Ali built the bowling centre with the intention that it would eventually go to his kids and possibly his grandkids. It was always supposed to be a family operation. This was a marked departure from my father who was of the opinion that he wasn’t responsible for my brother and I, that we were always somebody else’s issue.
Ali owned a house in the housing development that he built, as did his daughter and his son. No doubt those houses were built by Ali with the intentions that his family would remain close to him.
Rosa had a son that she sent to a private school in Oregon. Her daughter was a ballerina and as far as I remember her daughter went on to New York for ballet. When Rosa’s son was in Oregon, she’d drive down to visit with him periodically on the weekend.
I had often wondered where I would be now if I had gone to a private school, or even college or trade school or even had I just finished school period. I now understand that those options never would have been available to me, but still, one can wonder, can’t they?
I had never seen anything like this. Ali was building his family. Rosa was building her family. Sam was building his family. Contrast that with Richard who was the happiest when everybody would just piss the fuck off and leave him alone. At the time my brain had great difficulty processing this. This was 10 years after my father had fled the province of Alberta to avoid my apprehension by Alberta Social Services. This was about 15 years before I had obtained my Alberta Foster Care records and learnt first hand just how bad of a parent my father had actually been.
One of the things with the Elashi family that scared me at first and actually brought tears to my eyes the first couple of times I experienced it was their “passionate” discussions. Before the centre would open for the day I’d be working in the back. Ali, Rosa, and Sam would be having a meeting in the frontend. Voices would start to rise and the first time I heard this I thought that there was going to be physical violence. In Richard’s house, when voices were raised like this it meant that physical violence wasn’t too far behind. I think it was Rosa that found me shaken by one of these “passionate” discussions. She assured me that these were just discussions and that no one was angry or upset with the others. She said that if I ever had the opportunity to travel to the Middle East, discussions like this were quite common and they were never in anger, its just that when people are passionate about their thoughts and ideas they raise their voice to emphasize their passion. How true this is I’ll probably never know. But the longer I worked there the more I became accustomed to raised voices not being an indication of anger or impending physical violence.

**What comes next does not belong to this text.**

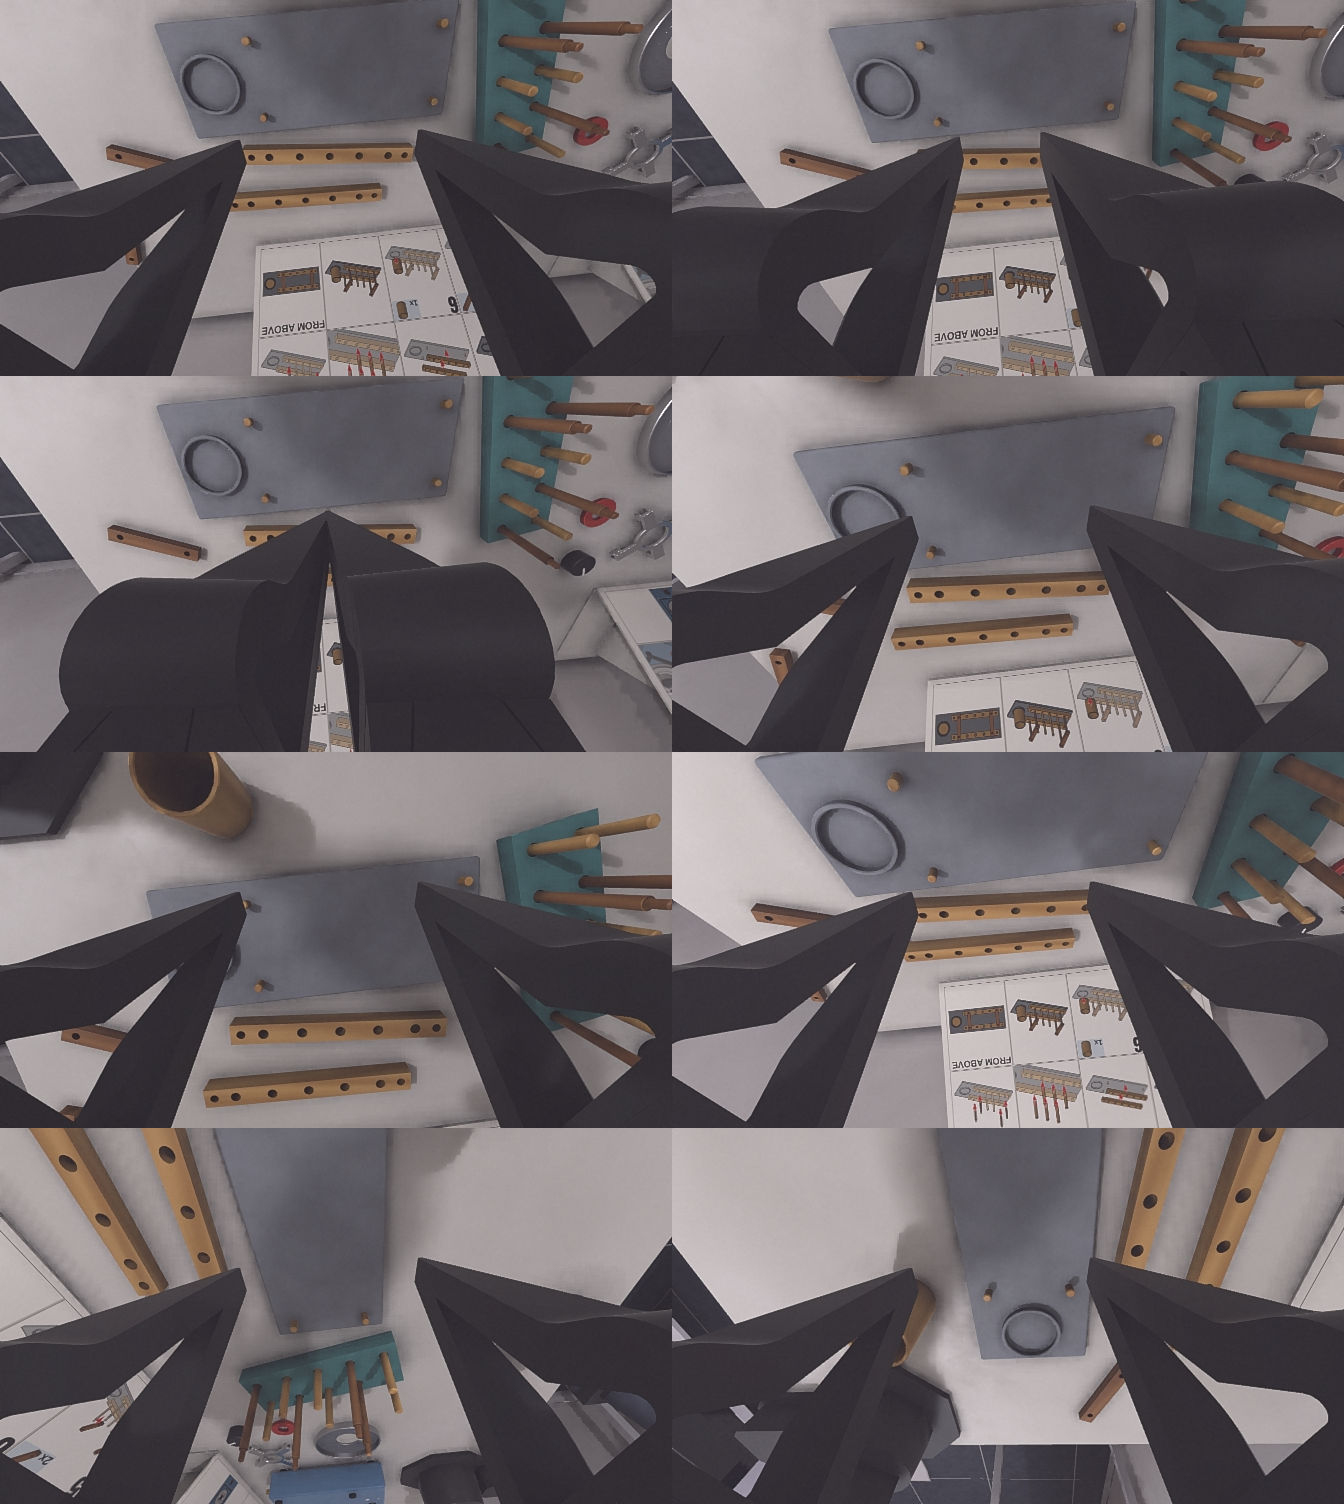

The bowling centre is long since gone. It shut down a few years ago. Not exactly sure what is happening down there, but it looks like the entire plaza is going to be demolished and new condominiums and a new retail development will be built on the site.

Almost all of the smaller bowling centres that existed back in the 1990s are long gone now. Property values in the lower mainland reached such a fevered level that a bowling centre occupying such a massive chunk of real estate just didn’t make sense.
Bowling is a recreation that got caught between a dwindling middle class and too many other low cost entertainment options. Everyone has video games and movie theatres at home. Bowling isn’t a cheap sport for maintenance. Pins and balls are expensive. Machine parts are very expensive. Labour is expensive. Property taxes are expensive. Just too many things for bowling to contend with.
I left the Elashis in the summer of 1999 and entered the wonderful world of commercial property management.